Cinema: A inquietude de Gus van Sant

Enoch é um miúdo com o estranho hábito de assistir a enterros de desconhecidos. Num deles conhece Annabel, que se apresenta como voluntária de um serviço hospitalar de crianças com cancro.

É outono, ambos se aproximam e o que, afinal, Annie e Enoch são, verdadeiramente, é duas espécies de viajantes com bilhete respetivamente, de ida e de volta em relação à morte: Annie sofre de cancro terminal e Enoch passou pela perda súbita dos pais e um processo de coma que crê ter incluído uma experiência de quase morte. É nestas duas viagens de sentido inverso que as linhas de ambos se cruzam e os carris se unem para juntos questionarem, viverem e aprenderem sobre a vida e a morte, o apego e o desapego das coisas terrenas, o significado e a significância do que pode estar para além delas, a possibilidade, ou não, da transcendência e do renascimento.  E sempre, sempre, através da relação de amor que entre ambos cresce.

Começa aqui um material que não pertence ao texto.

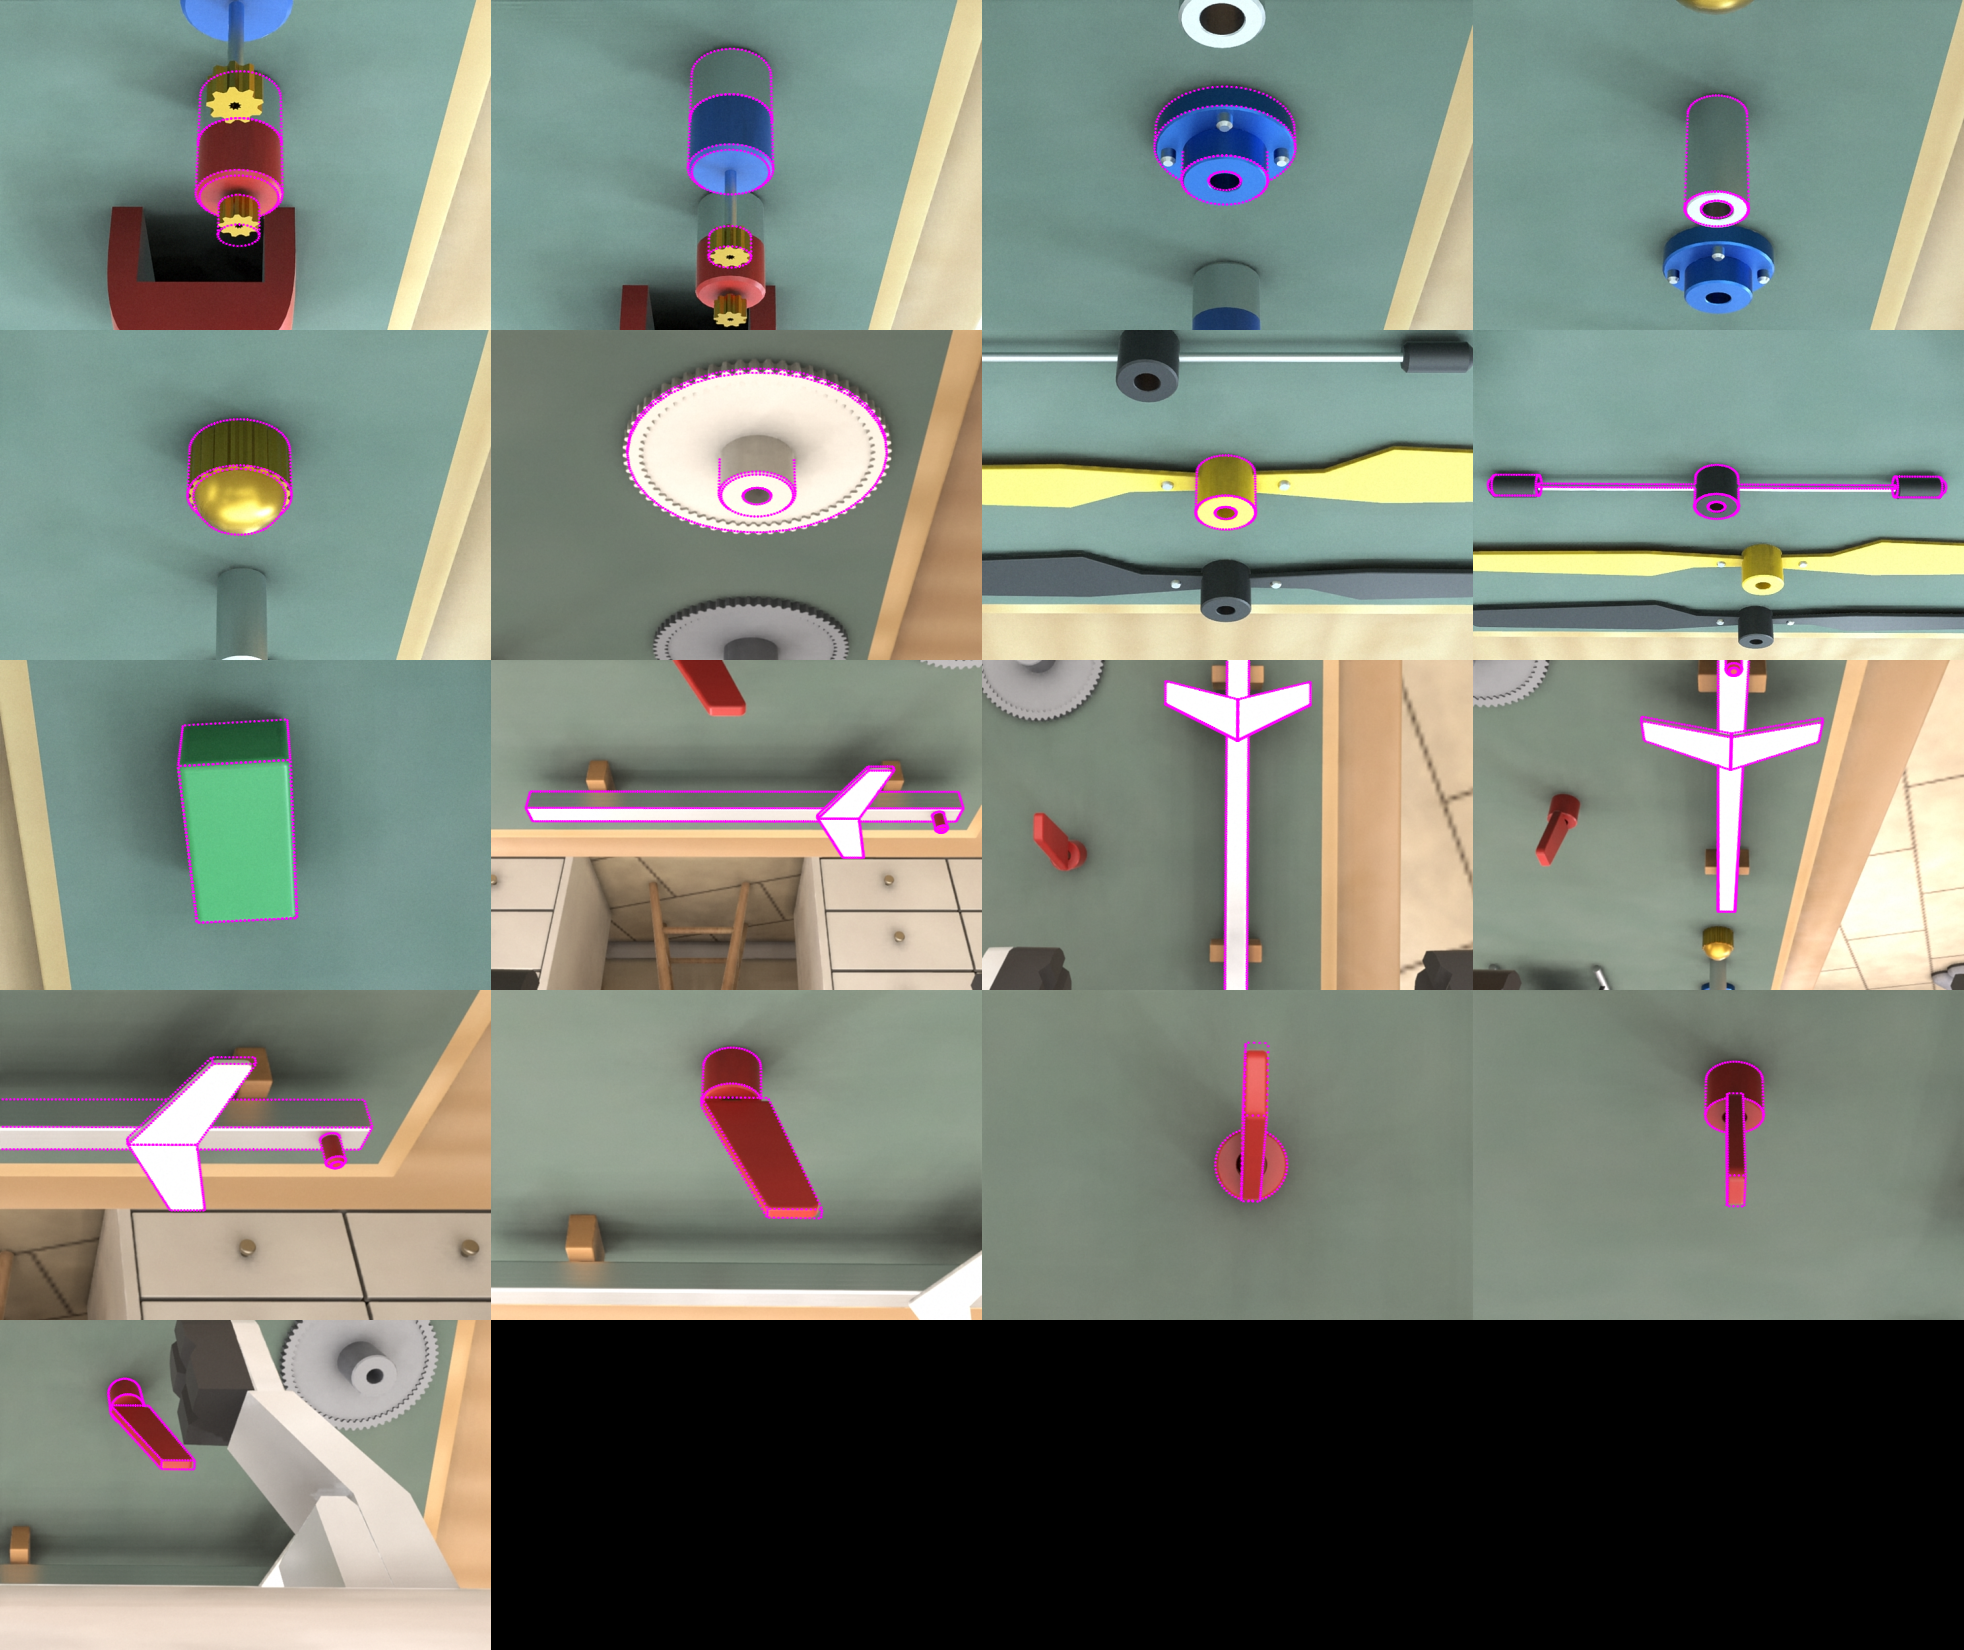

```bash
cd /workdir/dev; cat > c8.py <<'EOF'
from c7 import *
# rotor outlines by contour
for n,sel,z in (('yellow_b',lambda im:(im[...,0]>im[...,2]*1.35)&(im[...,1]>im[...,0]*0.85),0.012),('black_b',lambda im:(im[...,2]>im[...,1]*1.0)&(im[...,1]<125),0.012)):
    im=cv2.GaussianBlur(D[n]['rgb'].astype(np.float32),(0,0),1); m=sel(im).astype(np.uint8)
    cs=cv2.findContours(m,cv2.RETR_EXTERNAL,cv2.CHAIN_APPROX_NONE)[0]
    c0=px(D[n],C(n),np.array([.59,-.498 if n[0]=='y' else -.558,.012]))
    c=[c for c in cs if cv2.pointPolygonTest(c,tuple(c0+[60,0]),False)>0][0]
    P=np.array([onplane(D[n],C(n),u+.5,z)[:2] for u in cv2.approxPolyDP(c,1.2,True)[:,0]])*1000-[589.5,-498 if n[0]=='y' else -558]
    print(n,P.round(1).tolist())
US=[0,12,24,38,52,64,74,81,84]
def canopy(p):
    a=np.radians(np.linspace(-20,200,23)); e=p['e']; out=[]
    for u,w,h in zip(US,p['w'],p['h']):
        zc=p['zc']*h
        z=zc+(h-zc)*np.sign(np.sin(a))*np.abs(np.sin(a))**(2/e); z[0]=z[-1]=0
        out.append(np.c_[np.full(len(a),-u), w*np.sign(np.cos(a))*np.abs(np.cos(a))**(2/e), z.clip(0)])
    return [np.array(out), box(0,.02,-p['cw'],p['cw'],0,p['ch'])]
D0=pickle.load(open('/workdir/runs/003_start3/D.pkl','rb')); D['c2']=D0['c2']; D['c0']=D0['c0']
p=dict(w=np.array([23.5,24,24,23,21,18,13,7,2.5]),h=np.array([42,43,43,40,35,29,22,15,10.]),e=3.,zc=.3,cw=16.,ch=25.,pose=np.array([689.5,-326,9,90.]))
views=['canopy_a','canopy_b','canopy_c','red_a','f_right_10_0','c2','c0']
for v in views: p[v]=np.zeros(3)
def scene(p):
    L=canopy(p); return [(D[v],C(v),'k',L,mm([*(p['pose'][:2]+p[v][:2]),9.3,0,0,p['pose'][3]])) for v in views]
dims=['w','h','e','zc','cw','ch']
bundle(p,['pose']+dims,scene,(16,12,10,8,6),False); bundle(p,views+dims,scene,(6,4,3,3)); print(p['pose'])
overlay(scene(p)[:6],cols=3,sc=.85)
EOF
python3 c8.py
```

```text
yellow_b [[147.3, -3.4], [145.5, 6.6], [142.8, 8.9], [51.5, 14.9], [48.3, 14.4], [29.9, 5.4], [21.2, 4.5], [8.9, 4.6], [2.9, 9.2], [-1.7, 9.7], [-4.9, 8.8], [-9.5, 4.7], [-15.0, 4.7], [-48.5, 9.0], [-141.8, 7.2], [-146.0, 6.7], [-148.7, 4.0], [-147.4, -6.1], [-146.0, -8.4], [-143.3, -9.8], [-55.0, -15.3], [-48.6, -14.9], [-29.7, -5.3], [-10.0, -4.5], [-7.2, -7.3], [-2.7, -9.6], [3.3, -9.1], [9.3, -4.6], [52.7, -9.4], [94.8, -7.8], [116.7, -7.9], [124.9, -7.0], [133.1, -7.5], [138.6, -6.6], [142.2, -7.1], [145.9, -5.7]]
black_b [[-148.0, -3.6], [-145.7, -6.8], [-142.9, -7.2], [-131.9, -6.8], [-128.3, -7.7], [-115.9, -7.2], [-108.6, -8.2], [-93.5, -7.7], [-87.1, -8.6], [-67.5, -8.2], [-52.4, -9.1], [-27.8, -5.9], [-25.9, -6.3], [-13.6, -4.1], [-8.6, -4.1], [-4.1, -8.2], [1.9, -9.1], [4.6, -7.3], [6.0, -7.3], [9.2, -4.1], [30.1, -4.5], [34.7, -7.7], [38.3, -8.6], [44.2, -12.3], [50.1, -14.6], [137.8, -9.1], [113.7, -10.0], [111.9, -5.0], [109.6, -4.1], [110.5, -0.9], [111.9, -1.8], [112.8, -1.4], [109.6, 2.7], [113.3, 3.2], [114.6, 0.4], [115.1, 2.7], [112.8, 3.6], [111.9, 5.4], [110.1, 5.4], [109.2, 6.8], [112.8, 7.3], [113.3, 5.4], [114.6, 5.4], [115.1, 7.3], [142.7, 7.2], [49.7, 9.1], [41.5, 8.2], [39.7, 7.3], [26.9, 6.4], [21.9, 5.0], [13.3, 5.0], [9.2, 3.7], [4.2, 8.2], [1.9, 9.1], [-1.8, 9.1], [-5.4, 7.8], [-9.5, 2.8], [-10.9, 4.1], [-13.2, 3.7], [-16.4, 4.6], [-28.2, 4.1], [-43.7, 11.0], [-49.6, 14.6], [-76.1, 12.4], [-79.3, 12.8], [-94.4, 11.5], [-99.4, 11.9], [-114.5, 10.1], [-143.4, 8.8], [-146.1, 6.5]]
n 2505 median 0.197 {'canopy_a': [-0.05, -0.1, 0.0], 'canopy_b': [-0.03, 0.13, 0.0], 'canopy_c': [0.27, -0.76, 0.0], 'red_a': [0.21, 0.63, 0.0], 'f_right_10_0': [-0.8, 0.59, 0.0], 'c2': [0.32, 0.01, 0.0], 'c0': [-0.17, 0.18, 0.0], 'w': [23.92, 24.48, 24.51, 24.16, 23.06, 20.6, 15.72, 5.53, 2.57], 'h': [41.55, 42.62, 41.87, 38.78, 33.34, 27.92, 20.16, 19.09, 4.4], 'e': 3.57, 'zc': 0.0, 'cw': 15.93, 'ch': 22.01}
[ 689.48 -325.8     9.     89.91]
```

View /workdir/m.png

Inevitavelmente, em “Inquietos” cada um fará o seu próprio luto, passando um a desprender-se da vida que tanto ama e o outro a amar a vida que tanto desprezava.

Gus van Sant, o inquieto realizador que nos desacomoda com temas de exploração raramente consensual, aqui está de novo com um conto de passagem cuidadosamente embrulhado num tranquilo enredo “naïv”, numa bela  história de amor eterno jurado entre miúdos. A história, o ambiente, evocam o melhor estilo dos anos sessenta/setenta, com a sua mensagem fortemente impressa no poder do amor, sendo especificamente dessa época praticamente toda a simpática banda sonora do filme.

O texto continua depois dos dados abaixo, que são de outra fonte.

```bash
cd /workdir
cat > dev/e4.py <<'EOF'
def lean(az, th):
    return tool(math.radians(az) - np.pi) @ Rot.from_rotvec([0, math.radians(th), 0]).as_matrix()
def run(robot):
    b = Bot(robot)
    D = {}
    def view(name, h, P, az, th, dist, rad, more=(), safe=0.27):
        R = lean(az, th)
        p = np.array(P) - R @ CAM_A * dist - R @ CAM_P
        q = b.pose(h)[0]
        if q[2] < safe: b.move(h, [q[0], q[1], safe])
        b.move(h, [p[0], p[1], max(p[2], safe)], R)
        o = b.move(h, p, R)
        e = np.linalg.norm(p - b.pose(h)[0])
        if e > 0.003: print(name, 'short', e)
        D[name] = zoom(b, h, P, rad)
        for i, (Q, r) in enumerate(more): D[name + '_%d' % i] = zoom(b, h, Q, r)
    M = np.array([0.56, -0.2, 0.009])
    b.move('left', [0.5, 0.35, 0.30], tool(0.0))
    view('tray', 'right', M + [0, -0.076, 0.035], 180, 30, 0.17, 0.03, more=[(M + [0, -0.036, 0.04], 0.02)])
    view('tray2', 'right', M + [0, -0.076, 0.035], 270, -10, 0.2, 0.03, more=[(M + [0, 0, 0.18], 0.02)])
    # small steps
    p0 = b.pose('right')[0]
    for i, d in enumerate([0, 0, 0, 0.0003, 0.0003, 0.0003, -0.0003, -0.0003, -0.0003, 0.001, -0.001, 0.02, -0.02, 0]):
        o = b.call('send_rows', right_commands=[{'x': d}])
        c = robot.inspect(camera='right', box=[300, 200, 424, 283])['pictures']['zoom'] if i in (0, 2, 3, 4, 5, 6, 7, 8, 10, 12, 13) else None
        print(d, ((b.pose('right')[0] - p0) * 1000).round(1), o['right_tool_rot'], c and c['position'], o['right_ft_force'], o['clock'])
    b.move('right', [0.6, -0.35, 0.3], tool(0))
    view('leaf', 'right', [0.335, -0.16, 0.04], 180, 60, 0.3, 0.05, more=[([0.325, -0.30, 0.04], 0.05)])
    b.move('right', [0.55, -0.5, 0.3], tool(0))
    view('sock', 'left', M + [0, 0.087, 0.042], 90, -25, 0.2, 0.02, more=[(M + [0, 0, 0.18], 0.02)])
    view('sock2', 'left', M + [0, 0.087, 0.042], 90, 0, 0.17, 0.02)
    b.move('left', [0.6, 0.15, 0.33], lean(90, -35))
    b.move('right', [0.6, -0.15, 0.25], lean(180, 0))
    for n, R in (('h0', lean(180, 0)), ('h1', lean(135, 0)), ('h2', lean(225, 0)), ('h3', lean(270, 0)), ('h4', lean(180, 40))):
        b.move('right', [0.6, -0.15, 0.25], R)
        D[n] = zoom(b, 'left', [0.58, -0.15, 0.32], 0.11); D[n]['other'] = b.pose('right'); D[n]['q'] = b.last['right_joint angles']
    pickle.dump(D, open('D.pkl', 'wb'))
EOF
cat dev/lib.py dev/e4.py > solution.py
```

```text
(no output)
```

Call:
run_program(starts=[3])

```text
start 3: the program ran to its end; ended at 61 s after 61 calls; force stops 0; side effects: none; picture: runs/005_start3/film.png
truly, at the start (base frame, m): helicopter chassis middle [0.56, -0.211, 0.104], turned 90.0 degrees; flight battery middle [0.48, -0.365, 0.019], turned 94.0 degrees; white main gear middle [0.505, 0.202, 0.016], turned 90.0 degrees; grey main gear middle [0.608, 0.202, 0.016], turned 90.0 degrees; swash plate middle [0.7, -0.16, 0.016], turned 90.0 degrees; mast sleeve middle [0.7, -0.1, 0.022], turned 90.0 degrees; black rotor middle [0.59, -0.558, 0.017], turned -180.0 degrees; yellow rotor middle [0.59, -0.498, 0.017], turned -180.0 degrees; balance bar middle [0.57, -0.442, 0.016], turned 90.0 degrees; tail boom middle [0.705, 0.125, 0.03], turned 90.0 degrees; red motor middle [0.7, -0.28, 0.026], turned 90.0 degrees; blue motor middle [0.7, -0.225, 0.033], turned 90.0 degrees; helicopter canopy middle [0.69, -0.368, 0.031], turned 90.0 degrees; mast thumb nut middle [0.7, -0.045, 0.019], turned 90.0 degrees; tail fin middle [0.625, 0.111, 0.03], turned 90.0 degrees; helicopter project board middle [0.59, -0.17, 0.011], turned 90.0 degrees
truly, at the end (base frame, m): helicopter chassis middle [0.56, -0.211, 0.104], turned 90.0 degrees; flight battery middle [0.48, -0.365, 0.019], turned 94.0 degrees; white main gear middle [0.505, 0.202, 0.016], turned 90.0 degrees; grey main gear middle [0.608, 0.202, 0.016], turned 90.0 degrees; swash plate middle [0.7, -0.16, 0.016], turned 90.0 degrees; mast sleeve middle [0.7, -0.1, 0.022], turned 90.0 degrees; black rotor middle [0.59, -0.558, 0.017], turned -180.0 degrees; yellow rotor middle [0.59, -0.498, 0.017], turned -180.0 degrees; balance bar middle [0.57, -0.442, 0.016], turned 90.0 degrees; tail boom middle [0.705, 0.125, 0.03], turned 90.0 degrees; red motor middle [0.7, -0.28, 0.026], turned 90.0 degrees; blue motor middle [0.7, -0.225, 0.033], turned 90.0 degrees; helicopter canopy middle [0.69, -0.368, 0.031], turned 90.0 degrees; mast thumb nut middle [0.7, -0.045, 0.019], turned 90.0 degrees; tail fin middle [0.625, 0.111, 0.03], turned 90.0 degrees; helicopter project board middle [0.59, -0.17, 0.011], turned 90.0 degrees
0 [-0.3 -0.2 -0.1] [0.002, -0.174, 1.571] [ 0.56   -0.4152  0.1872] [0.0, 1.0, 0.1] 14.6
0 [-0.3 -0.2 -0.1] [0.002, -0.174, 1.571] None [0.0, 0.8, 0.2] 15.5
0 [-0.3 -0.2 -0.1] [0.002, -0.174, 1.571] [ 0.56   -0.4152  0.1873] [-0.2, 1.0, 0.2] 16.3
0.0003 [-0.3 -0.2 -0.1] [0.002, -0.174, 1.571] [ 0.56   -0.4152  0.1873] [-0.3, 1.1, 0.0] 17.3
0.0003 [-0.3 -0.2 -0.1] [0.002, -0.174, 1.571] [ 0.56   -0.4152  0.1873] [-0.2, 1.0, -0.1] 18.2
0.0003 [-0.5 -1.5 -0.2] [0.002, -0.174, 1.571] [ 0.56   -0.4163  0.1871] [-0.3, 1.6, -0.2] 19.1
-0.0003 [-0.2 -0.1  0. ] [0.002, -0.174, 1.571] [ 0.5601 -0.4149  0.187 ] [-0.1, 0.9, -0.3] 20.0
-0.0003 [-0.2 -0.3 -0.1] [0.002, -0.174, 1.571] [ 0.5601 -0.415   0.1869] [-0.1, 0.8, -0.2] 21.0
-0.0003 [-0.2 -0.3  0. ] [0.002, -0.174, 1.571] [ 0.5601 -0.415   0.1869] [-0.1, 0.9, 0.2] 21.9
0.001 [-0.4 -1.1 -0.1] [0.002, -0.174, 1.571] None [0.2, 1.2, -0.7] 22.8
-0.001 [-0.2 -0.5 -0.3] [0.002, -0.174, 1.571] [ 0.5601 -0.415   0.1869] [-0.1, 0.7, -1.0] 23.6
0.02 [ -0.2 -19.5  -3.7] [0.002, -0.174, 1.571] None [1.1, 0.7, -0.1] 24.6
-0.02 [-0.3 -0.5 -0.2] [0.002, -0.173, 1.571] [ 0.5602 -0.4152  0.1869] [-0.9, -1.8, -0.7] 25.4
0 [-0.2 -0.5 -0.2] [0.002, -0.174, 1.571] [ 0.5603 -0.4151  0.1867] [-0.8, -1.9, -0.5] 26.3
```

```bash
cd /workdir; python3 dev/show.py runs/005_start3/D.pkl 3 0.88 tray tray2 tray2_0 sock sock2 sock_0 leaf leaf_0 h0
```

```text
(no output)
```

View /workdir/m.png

Normalmente hábil na gestão da sensibilidade das suas personagens ora em contra ora em justaposição a um ambiente de uma frialdade ou hostilidade circundantes, van Sant consegue que ultrapassemos um receio inicial de se tenha esquecido da sua própria juventude, do calor, da força e da densidade necessárias a apaixonarmo-nos por estas duas personagens, para nos fazer compreender que esse distanciamento inicial e progressivamente vencido, é, afinal, parte da sua história… mas com o público.